We stayed down the street from the museum at a Hampton Inn, which for our visit was clean, spacious, and pleasant, and had an adequate morning breakfast (with waffles!).

Since the museum itself was still officially closed during this event, its normal cafeteria was unavailable. Across the street from CHM is a Starbucks and 7-Eleven (there was also a small Italian restaurant, but it was not open during our visit).

The VCF (Vintage Computer Festival) actually had many exhibits and several talks. There were also vintage books and a consignment area for selling vintage equipment. I was only able to stay for about half a day. Here is a preview of some of the highlights…

BELOW: Apple 1 and Apple 2
Hand assembled by the Legendary Woz himself, the first Apple 1 produced was on display. This particular Apple 1 was given to the LO*OP Center for Liza Loop in 1976. The story is that this Apple 1 did end up having some problems, and Woz later (in 1977) replaced it with an Apple ][ (which that particular one is known to be the 10th one built). These are genuine relics from that pivotal year of 1976/1977 that introduced an affordable general-purpose reprogrammable computer to the home/office. There was also a functional Apple 1 replica connected to a 9-inch TV, demonstrating the amazing “killer app” of displaying a computer generated image on the television (as opposed to receiving a broadcast signal).
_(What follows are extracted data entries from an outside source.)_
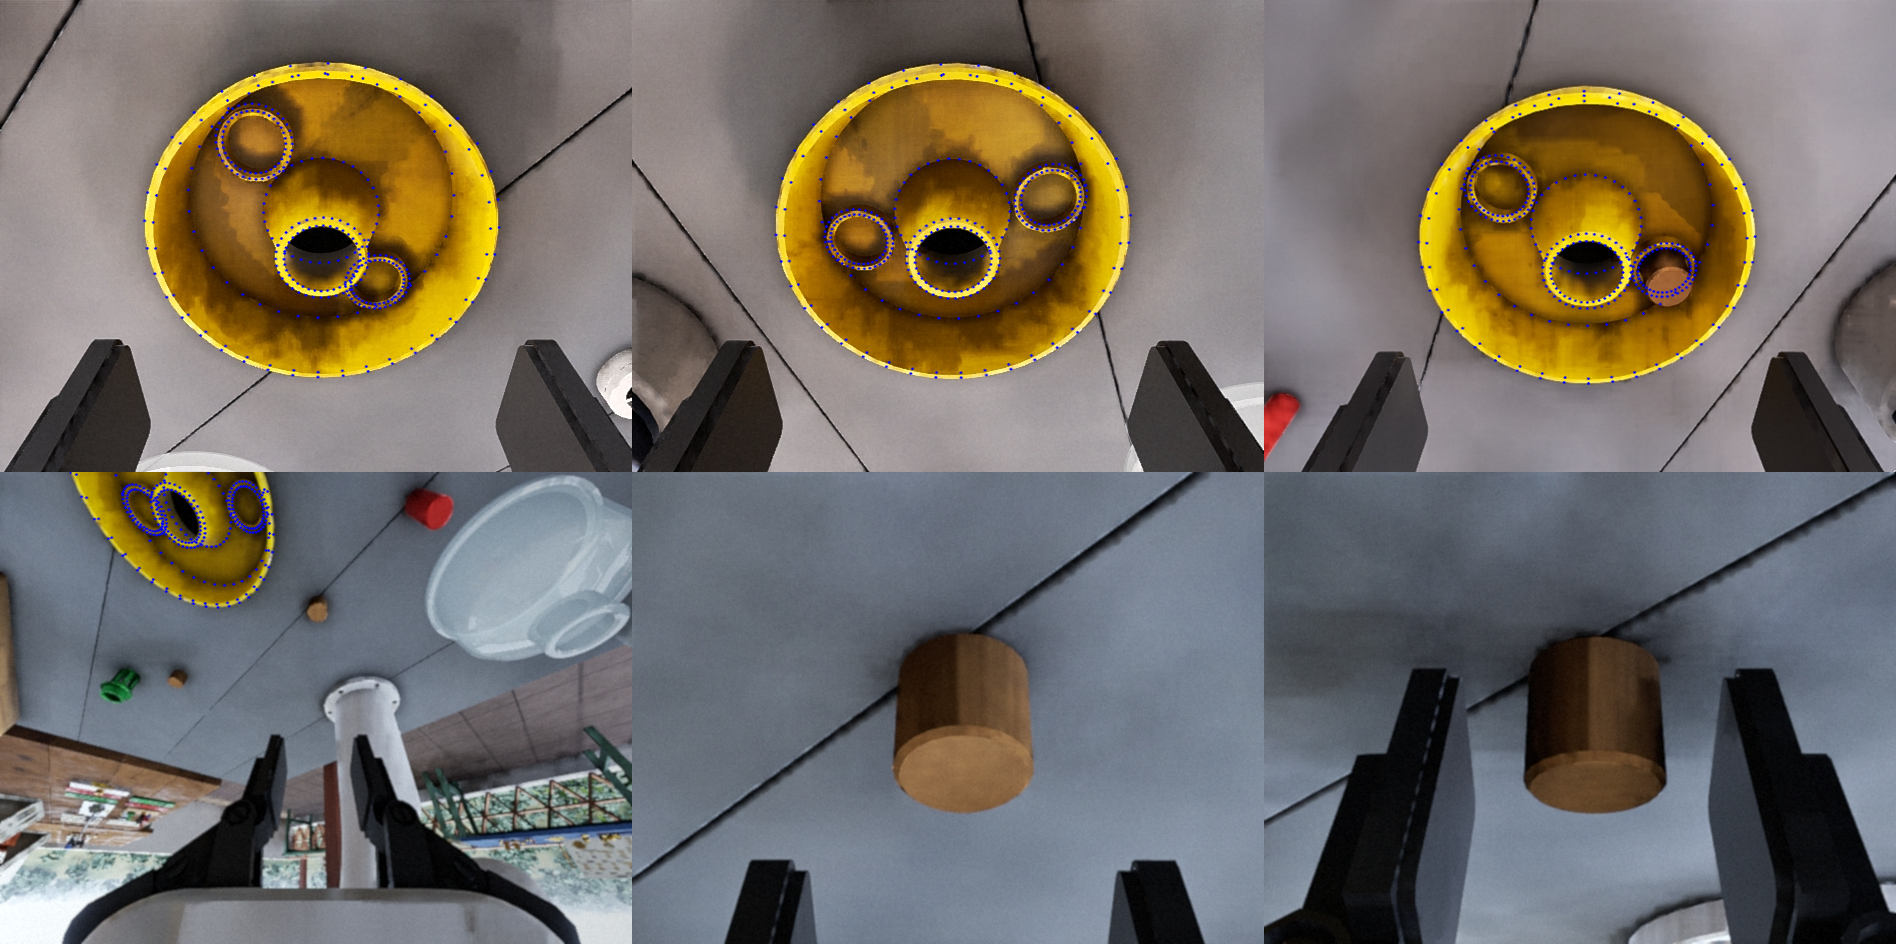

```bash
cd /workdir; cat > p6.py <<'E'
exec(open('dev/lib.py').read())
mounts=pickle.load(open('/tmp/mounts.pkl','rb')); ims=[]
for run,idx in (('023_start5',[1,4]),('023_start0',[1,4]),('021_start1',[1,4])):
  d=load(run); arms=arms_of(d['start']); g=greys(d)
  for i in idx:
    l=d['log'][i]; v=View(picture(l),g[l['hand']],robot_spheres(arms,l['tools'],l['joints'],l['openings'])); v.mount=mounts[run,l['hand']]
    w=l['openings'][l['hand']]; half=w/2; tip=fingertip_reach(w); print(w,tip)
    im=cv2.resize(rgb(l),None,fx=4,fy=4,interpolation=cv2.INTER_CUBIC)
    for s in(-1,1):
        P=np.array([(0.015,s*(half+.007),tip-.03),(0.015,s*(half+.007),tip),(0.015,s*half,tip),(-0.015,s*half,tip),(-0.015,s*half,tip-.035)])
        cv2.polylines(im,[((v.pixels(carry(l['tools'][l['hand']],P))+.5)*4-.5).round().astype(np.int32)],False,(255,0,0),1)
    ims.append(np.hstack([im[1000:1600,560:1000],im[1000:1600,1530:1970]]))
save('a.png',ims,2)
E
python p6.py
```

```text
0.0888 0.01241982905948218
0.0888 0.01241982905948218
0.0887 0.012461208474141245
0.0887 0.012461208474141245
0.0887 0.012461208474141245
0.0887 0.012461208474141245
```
If you are interested in helping to digitally catalog and preserve books of this era, refer to (this can even be done remotely).

BELOW: VT100 terminals
These particular terminals were built by Digital Equipment Corporation (DEC) in 1978, and for demonstration are connected to a Raspberry Pi (as “dumb terminals” connect to information systems and have no local processing). Terminals like this were used in libraries to help catalog and search for books. It is interesting to me how in the modern times (2010-2020), we are returning to this paradigm of low-power inexpensive devices (e.g. tablets as “dumb terminals”) and “remote desktop” connecting to more powerful processing systems (these more powerful systems require things like liquid cooling or fans, which are not suitable for more portable or embedded systems). This is now possible since we now have the infrastructure and protocols to wirelessly transmit a relatively massive amount of digital information over many miles, whereas technology of late 1970s/early 1980s was slow proprietary networks limited to a few hundred feet.

I appreciated how in many presentations, the equipment was presented both “with case on” and “without case” to show the inside arrangement of components.

BELOW: ACORN (from the UK!)
Demonstration of the Econet setup from around 1982-1984, which was an affordable way to network many machines together that was very popular in schools of the UK. This is a very charming ecosystem in terms of both the practical hardware and quality operating system. The first version of the famous game Elite was developed on an Acorn system. Acorn received the Queen’s Award for Technology for the BBC Micro in 1984 (a system that arose essentially in response to a BBC Documentary, The Mighty Micro, and the UK Department of Education computer literacy programs).

The legacy of Acorn is related to ARM processors (see Archimedes), which have a large appeal in embedded systems (but is now being re-considered for desktop computing, via the Macs “M1” CPU).

BELOW: Assortment
There were various IBM PCs and PC clones, several tables of Silicon Graphics (SGI) networked together (and running Doom while multi-tasked with other applications), an exhibit of using an Intel 4004 in a cash register and weighing machine, a networked CP/M device, a collection of PALM Pilot portable computers of the late 1990s, and many others (such as the Apple IIe and C64 rows). Here is just a brief sample…

IBM 1401
A premier exhibit of the CHM, representing years of restoration work: two working IBM 1401 (out of four remaining operational ones known to exist in the world). The “raised floor” provides space for hundreds of feet of support cabling, while the processing machine itself has miles of more intricate detailed wiring. The 1401 does have the concepts of “opcodes” and “RAM”, and could be loaded with a FORTAN compiler. These were available in 1959 at a lease rate of about $2500/month (non-adjusted 1960s prices). Time Magazine and insurance companies, who had millions of international customers, were amongst the early users of these IBM 1401 systems to help maintain account records. The demonstration also included use of the “sorter” machine, which took a stack of cards and sorted on a specified column.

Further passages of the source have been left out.